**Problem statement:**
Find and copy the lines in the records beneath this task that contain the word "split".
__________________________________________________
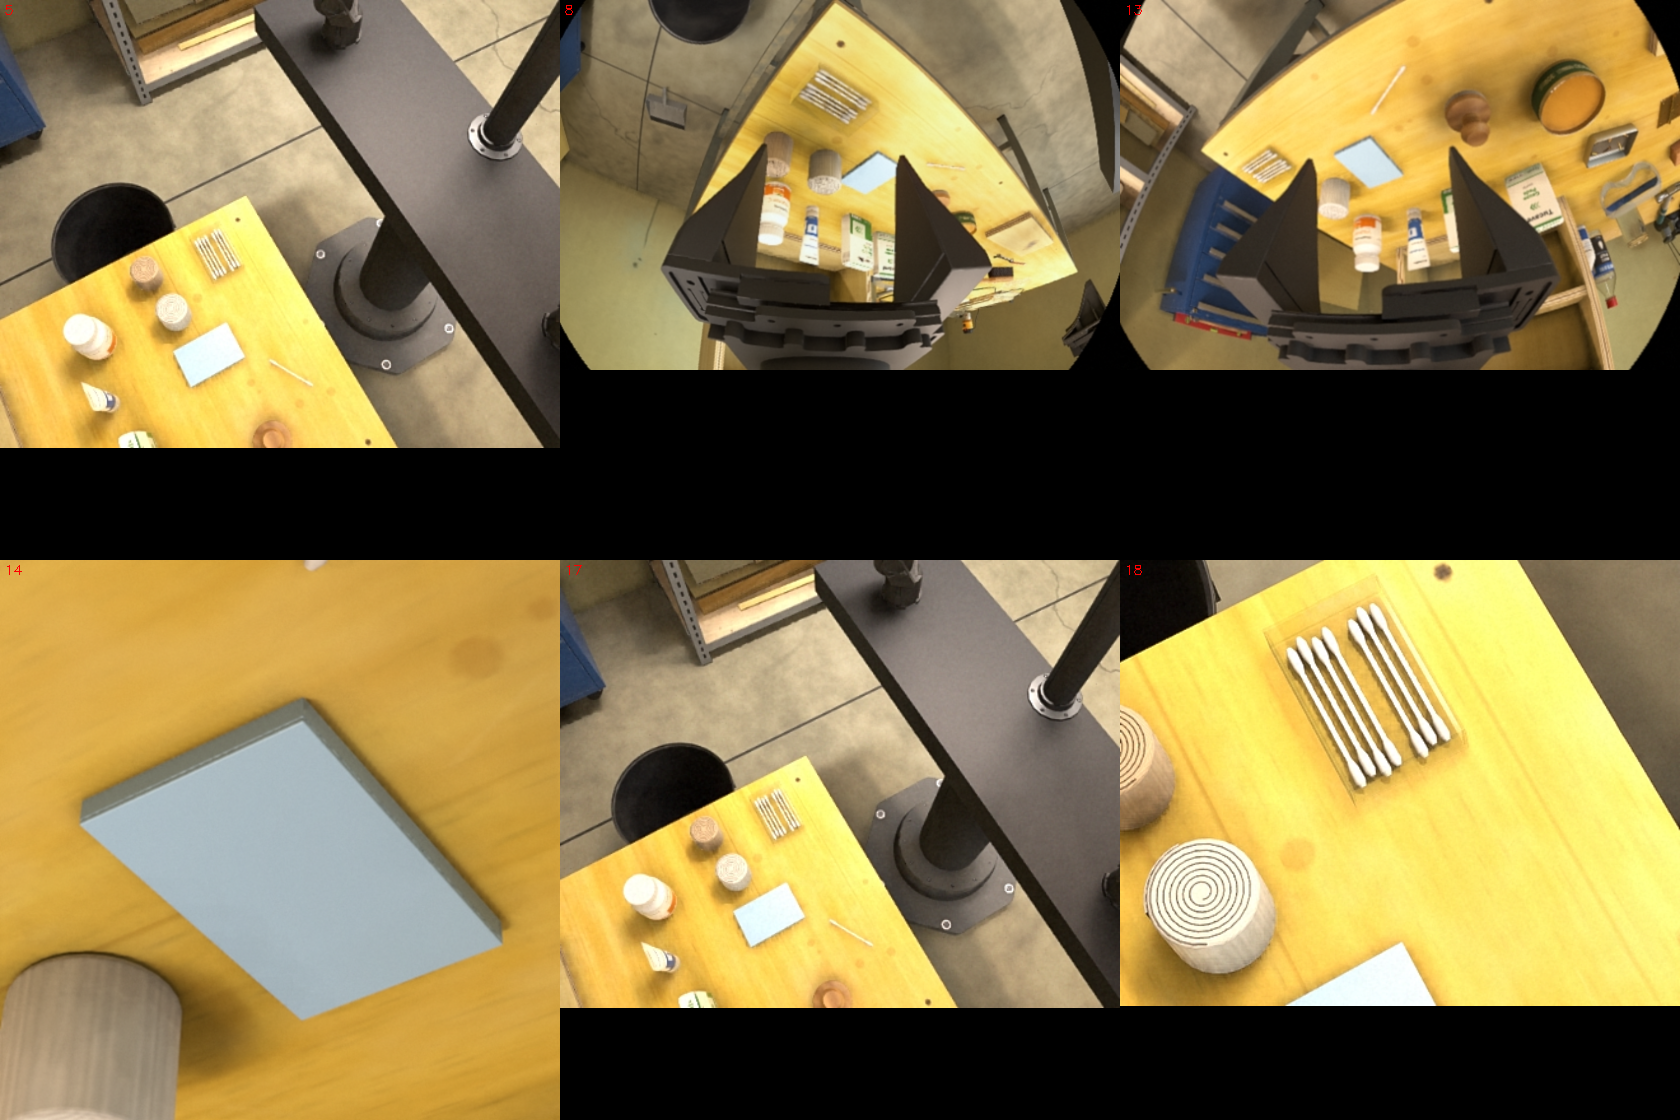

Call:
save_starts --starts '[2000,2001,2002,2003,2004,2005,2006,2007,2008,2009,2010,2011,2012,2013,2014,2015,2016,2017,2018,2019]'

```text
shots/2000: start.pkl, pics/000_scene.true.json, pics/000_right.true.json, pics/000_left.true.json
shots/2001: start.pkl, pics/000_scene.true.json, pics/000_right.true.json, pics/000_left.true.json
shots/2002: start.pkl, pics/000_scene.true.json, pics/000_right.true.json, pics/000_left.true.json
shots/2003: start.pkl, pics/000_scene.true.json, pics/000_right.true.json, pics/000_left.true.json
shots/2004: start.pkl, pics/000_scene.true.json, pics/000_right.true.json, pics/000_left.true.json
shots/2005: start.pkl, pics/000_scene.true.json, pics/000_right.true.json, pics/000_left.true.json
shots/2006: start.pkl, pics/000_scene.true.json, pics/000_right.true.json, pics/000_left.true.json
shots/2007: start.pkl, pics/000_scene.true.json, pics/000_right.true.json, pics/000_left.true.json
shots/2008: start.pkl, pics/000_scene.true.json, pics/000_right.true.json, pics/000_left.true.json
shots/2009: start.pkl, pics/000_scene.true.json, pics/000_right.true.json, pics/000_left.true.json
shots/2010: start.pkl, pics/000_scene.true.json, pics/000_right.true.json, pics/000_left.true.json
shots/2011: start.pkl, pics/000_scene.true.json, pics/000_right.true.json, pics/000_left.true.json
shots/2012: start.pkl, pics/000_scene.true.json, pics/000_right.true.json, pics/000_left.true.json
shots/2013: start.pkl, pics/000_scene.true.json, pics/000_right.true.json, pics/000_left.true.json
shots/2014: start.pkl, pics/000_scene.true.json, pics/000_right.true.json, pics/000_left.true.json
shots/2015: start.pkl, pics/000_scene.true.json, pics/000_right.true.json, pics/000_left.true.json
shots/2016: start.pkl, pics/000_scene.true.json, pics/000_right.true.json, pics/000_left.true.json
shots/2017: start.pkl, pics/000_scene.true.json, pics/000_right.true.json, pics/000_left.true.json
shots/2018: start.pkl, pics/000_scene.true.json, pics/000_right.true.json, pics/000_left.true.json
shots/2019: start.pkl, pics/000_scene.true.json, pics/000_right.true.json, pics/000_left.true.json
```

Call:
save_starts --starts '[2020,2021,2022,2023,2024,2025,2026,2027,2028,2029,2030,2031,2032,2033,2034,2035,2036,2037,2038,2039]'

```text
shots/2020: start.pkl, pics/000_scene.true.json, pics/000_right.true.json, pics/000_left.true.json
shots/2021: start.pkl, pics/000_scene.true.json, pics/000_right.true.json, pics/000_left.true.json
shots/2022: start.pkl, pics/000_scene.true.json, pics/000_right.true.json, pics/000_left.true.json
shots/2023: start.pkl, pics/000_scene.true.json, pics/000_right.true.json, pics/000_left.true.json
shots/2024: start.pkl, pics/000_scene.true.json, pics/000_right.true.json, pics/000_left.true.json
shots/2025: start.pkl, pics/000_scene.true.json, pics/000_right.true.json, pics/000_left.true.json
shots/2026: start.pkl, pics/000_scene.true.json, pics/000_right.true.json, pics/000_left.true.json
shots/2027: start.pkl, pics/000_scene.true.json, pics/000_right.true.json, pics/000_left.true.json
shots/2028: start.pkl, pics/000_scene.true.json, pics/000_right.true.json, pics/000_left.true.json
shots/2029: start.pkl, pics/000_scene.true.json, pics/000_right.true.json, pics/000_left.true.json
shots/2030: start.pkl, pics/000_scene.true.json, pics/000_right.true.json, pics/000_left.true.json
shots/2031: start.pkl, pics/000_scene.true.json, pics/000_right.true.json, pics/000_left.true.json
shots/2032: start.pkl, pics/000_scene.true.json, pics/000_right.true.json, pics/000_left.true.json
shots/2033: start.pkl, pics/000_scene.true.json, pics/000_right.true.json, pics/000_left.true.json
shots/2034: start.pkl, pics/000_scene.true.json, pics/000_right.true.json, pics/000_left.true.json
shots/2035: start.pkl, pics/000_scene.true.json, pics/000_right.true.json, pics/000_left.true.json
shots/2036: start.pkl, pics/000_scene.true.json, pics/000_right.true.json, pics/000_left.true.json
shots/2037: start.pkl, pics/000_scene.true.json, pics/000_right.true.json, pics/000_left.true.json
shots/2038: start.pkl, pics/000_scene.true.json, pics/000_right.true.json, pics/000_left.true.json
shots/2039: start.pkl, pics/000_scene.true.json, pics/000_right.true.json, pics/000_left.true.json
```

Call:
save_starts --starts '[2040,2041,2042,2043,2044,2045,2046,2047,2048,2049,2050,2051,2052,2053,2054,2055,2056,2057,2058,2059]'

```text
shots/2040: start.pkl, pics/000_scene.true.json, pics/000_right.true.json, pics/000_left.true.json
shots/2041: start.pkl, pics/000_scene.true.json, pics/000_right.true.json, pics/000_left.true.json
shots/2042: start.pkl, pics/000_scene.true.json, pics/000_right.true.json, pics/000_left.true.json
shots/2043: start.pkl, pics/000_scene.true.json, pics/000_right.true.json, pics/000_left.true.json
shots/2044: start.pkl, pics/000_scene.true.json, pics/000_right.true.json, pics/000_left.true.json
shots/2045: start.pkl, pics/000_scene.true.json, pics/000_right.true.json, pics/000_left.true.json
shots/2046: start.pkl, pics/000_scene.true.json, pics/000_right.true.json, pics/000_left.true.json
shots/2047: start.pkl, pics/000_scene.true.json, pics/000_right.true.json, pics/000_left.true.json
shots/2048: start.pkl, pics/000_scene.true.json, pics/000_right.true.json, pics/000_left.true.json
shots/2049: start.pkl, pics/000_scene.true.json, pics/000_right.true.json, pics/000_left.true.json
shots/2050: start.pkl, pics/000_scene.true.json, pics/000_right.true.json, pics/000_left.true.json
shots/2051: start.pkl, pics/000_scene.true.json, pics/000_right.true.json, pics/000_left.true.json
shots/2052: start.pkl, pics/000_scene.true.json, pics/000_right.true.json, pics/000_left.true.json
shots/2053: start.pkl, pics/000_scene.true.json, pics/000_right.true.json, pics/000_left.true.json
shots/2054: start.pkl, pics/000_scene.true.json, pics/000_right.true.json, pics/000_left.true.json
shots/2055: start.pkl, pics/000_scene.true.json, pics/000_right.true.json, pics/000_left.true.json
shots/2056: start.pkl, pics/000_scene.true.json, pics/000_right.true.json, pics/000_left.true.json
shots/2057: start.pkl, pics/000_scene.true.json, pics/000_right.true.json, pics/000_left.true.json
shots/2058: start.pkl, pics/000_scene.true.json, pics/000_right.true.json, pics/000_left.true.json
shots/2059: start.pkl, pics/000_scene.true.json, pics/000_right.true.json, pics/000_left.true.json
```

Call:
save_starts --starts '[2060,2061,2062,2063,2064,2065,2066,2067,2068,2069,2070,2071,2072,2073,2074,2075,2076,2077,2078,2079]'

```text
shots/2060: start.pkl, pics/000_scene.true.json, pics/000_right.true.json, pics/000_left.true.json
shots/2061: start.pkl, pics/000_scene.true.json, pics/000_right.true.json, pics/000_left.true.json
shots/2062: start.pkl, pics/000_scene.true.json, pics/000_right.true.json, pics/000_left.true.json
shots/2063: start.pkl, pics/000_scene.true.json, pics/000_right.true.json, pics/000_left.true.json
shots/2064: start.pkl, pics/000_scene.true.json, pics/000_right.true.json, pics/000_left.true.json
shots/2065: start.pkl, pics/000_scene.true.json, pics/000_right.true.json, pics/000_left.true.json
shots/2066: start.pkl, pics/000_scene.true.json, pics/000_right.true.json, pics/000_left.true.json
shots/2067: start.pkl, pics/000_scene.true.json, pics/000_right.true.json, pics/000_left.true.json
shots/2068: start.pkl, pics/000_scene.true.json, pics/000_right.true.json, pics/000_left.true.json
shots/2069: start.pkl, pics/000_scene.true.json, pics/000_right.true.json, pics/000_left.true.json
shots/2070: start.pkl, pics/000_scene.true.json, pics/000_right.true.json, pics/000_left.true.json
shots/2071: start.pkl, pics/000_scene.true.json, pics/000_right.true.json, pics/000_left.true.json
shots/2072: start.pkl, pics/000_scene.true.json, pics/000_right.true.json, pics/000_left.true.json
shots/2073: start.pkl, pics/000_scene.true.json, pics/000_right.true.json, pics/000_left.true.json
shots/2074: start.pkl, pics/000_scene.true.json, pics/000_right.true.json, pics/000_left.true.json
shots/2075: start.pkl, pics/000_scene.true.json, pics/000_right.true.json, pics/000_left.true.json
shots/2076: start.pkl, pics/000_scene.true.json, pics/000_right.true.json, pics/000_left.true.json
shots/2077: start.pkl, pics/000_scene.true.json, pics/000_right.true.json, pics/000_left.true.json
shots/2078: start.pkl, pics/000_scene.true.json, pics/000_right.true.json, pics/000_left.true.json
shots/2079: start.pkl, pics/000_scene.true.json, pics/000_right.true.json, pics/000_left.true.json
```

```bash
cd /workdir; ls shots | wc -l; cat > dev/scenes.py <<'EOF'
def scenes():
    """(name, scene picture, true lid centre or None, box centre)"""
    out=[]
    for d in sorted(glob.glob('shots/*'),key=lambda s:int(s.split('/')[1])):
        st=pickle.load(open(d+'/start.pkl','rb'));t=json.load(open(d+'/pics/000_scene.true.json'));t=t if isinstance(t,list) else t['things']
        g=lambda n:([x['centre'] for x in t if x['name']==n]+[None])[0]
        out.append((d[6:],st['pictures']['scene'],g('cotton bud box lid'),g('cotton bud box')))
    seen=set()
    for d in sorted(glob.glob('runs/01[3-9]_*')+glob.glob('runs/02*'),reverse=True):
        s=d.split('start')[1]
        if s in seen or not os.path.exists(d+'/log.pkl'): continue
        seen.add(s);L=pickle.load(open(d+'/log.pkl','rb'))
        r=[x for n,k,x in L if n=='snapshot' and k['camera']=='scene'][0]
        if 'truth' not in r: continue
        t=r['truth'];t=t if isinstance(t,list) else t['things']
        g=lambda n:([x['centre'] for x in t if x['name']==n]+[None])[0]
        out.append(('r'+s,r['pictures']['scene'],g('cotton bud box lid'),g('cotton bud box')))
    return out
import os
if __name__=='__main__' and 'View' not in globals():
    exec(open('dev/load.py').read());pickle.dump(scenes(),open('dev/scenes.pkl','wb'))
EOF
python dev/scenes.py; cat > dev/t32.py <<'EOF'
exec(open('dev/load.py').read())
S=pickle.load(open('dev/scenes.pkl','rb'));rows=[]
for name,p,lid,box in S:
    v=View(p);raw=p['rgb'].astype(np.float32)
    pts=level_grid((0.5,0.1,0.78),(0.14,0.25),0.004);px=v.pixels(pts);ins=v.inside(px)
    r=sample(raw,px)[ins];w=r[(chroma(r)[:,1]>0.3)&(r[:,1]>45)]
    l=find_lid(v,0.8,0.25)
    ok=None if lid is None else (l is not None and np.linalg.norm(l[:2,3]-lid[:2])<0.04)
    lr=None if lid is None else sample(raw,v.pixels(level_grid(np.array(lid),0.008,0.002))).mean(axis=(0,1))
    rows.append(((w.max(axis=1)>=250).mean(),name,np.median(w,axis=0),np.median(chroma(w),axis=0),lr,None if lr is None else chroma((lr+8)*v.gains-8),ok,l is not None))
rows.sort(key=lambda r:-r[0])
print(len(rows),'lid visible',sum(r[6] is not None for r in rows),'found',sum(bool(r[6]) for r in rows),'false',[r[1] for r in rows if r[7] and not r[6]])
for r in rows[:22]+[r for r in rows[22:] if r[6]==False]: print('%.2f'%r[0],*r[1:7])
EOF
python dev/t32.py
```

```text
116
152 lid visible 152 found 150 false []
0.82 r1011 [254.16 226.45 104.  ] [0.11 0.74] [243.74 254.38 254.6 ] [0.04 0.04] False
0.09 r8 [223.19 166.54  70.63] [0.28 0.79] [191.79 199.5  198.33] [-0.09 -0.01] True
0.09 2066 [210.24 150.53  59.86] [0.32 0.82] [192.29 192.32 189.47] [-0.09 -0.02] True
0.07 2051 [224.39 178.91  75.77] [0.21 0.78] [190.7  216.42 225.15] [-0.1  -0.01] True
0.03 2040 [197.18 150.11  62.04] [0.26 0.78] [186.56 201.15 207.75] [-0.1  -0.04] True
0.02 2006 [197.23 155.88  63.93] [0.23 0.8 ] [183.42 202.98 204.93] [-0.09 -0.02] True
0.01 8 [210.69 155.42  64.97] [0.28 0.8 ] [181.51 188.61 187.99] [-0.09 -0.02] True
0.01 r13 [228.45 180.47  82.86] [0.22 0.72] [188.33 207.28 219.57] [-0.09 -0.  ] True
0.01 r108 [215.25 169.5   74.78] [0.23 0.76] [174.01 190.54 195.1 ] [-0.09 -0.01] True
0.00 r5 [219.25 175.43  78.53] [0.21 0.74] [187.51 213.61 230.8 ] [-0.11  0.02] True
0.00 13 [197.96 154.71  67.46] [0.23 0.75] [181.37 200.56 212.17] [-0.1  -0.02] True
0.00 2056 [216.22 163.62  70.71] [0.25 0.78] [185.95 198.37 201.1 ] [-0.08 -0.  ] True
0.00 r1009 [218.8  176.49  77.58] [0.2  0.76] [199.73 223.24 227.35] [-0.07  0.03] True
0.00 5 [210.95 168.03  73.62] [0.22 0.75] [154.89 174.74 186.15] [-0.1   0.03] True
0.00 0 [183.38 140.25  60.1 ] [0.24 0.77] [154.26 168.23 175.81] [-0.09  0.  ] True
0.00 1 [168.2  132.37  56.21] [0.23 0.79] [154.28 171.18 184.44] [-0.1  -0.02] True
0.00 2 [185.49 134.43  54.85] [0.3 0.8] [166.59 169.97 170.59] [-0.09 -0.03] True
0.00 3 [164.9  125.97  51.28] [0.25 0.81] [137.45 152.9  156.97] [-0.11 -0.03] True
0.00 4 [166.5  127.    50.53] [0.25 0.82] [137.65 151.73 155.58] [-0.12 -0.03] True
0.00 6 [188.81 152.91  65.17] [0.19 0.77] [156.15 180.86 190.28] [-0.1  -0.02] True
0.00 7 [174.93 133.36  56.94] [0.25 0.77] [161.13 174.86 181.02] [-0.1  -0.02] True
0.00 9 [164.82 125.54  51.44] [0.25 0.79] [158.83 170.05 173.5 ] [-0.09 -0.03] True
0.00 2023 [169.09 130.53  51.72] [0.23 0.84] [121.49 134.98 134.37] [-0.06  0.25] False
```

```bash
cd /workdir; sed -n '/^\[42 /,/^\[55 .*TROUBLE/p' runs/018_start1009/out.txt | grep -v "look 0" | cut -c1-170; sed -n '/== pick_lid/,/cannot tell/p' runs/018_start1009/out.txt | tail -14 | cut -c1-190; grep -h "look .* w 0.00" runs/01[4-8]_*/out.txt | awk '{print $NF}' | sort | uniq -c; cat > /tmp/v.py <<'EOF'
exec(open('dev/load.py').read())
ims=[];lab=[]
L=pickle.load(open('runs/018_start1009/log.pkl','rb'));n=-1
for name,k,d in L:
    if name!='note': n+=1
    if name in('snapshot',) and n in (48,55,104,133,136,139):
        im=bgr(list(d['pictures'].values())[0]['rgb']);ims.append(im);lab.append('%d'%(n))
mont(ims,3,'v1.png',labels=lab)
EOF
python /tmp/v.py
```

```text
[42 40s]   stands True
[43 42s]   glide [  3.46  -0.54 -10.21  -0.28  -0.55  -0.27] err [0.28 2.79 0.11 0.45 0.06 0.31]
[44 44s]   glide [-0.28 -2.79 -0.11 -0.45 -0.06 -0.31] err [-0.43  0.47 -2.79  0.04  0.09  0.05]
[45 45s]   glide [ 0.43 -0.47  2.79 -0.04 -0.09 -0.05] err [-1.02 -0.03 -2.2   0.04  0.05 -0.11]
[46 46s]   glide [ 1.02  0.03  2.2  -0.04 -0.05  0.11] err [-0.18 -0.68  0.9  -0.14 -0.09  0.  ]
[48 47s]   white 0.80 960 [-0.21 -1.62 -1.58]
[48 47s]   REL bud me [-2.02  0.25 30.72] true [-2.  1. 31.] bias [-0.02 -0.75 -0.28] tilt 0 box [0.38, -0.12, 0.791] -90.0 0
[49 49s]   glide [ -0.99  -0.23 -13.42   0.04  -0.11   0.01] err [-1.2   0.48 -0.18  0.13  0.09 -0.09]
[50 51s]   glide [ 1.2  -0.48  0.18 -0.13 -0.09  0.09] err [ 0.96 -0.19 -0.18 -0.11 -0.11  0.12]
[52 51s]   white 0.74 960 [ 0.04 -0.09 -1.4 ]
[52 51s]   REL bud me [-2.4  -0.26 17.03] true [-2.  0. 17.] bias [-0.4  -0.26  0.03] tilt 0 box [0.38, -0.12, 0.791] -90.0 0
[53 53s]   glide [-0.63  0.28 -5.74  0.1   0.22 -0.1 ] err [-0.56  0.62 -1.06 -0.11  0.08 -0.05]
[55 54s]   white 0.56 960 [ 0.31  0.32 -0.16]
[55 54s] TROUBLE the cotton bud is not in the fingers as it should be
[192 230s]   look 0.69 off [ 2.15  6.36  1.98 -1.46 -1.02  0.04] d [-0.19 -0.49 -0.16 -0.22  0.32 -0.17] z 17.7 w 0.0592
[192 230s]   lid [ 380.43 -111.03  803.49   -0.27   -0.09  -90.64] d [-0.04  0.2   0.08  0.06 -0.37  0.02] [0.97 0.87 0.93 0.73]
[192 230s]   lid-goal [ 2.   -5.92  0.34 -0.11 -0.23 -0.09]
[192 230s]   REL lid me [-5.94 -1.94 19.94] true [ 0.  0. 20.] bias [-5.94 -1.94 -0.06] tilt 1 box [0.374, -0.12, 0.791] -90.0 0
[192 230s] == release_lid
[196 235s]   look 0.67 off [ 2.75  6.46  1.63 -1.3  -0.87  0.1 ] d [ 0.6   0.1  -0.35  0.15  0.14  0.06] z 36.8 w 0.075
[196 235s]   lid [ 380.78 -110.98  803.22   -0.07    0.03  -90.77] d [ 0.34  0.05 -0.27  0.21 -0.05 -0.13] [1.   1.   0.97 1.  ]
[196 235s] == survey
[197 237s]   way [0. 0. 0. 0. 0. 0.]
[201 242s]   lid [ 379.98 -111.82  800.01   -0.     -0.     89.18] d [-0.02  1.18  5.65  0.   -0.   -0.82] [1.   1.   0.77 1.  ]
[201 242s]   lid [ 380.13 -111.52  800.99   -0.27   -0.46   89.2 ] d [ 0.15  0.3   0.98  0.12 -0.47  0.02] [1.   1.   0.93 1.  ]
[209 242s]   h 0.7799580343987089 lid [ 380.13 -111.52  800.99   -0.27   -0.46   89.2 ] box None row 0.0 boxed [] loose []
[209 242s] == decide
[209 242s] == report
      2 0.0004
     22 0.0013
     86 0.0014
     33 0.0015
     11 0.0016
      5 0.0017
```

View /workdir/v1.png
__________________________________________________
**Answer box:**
    for d in sorted(glob.glob('shots/*'),key=lambda s:int(s.split('/')[1])):
        s=d.split('start')[1]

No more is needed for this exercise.